Bus grandes lignes en Suisse: l’avis des CFF

Souvent, on demande aux CFF ce qu’ils pensent de la perspective de la concurrence des bus grandes lignes. D’une manière générale, les CFF sont d’avis qu’avant d’autoriser les bus grandes lignes en Suisse, un large débat doit avoir lieu sur le système des transports publics dans le pays. Ne serait-ce que parce que les pouvoirs publics financent une grande partie du système des transports publics.
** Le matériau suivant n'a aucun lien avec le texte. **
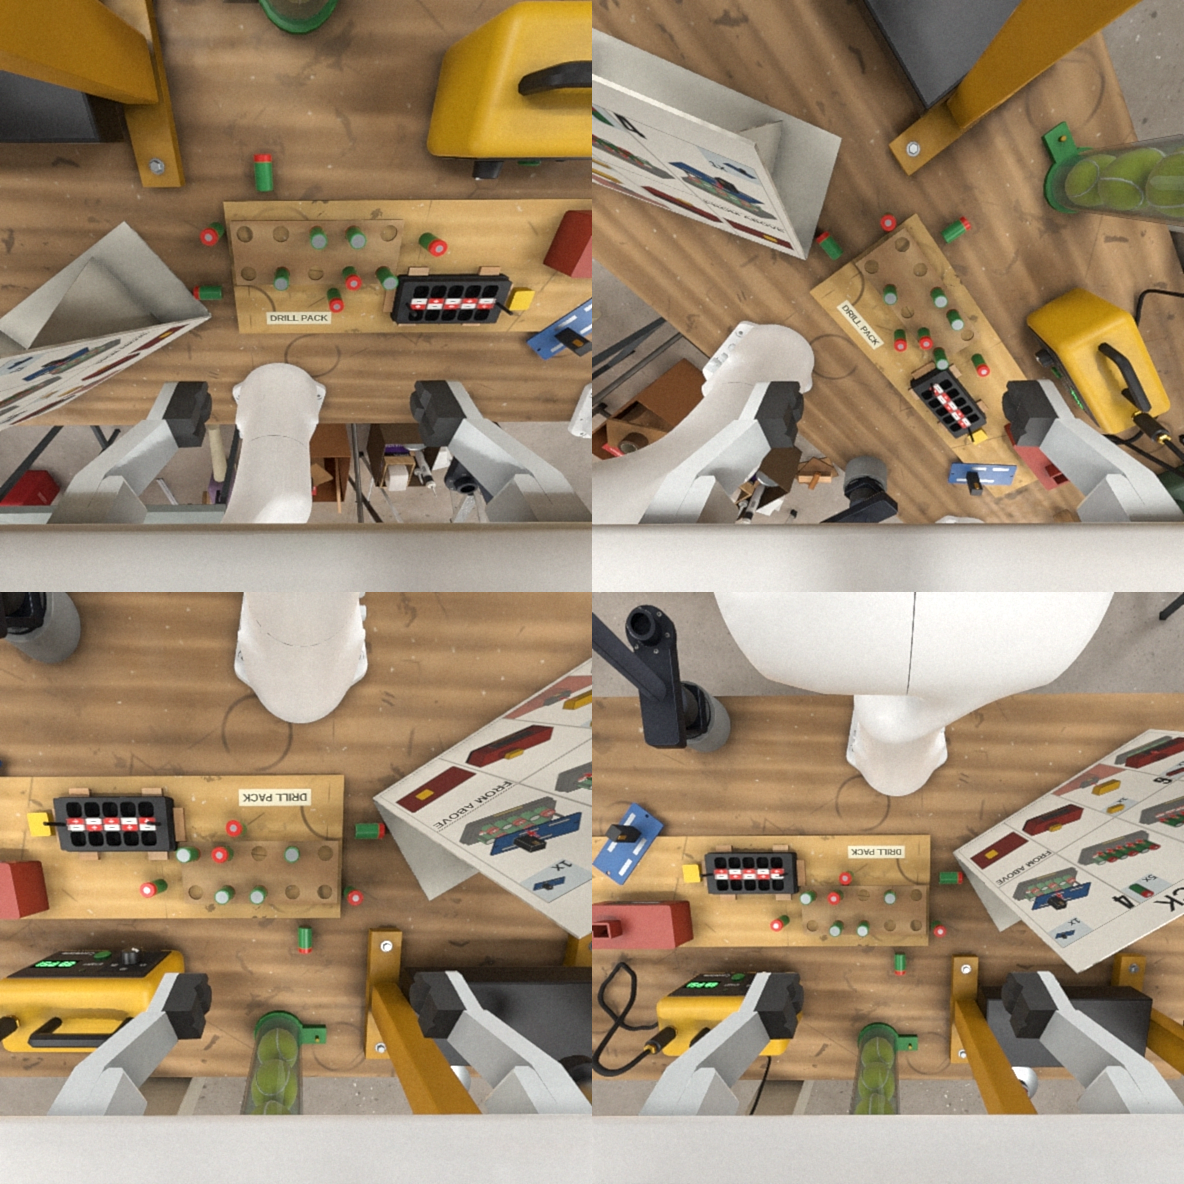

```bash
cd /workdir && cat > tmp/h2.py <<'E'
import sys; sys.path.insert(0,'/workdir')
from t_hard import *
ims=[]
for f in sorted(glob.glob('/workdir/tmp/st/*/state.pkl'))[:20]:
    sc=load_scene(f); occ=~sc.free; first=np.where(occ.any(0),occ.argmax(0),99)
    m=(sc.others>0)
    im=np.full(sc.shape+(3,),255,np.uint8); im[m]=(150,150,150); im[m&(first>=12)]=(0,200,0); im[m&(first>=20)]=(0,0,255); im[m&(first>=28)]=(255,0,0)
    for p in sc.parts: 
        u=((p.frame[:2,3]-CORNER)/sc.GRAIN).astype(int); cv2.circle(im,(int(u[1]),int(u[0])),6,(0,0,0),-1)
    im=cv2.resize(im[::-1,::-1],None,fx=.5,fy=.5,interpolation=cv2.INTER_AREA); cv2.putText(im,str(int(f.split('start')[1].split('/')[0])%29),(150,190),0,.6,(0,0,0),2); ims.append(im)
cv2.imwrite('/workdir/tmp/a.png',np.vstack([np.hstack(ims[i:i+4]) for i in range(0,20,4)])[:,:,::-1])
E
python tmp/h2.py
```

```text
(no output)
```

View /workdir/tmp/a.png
Pour les CFF, il faut s’assurer que la concurrence entre la route et le rail se fasse à armes égales, en particulier en ce qui concerne l’application de la loi sur l’égalité pour les handicapés, les conditions-cadres sociales et les coûts liés à l’infrastructure.

La Suisse a déjà un système de transports publics très développé et finement coordonné. Du point de vue des CFF, une offre de bus grandes lignes parallèle n’offrirait pas de véritable développement de l’offre, ni de plus-value par rapport au système actuel.

Evolution rapide des comportements en matière de mobilité

Aujourd’hui, le marché de la mobilité est dans une période charnière: les besoins de la clientèle sont en pleine mutation. En particulier, les offres de mobilité combinée sont de plus en plus demandées, tant en trafic voyageurs que de marchandises.

Dans ce cadre, les bus grandes lignes sont les précurseurs de nouveaux modes de transport pouvant aller jusqu’aux véhicules autonomes. S’ils offrent une utilité importante pour les clients, il ne sera pas possible de les interdire.

Cette évolution n’est pas une surprise pour les CFF ; cela fait plusieurs années qu’ils attirent l’attention sur cette évolution et sur le renforcement de la concurrence qu’elle engendre.

Or, dans la pratique actuelle en matière d’autorisations, nous constatons qu’il manque une évaluation des répercussions de ces nouvelles offres sur les investissements dans les infrastructures de transport.

Idem en ce qui concerne les investissements sur le matériel roulant, qui impliquent des délais importants, et sur la couverture des coûts du trafic régional, que les cantons financent.

Les CFF ne considèrent cependant pas la concurrence des bus grandes lignes comme une menace. Ils se préparent en mettant d’ores et déjà en œuvre le programme d’économies RailFit20/30. Mais ils suivent de très près les développements dans ce domaine et les prennent au sérieux.

Conclusion : considérer le système dans sa globalité

De l’avis des CFF, au niveau international comme au niveau national, les opérateurs doivent pouvoir lutter à armes égales en ce qui concerne les conditions de travail, la sécurité ou la législation sur l’égalité pour les handicapés, qui prévoit des dispositions particulièrement claires en Suisse.

Les CFF s’exprimeront après analyse sur certaines demandes d’opérateurs de bus grandes lignes, lorsque l’Office fédéral des transports les remettra pour consultation.

Une chose est certaine: si un opérateur ne propose que des prestations sur certaines lignes rentables, afin d’offrir les prix les plus bas, il porte atteinte au principe de solidarité qui sous-tend le système global et tarifaire des transports publics en Suisse.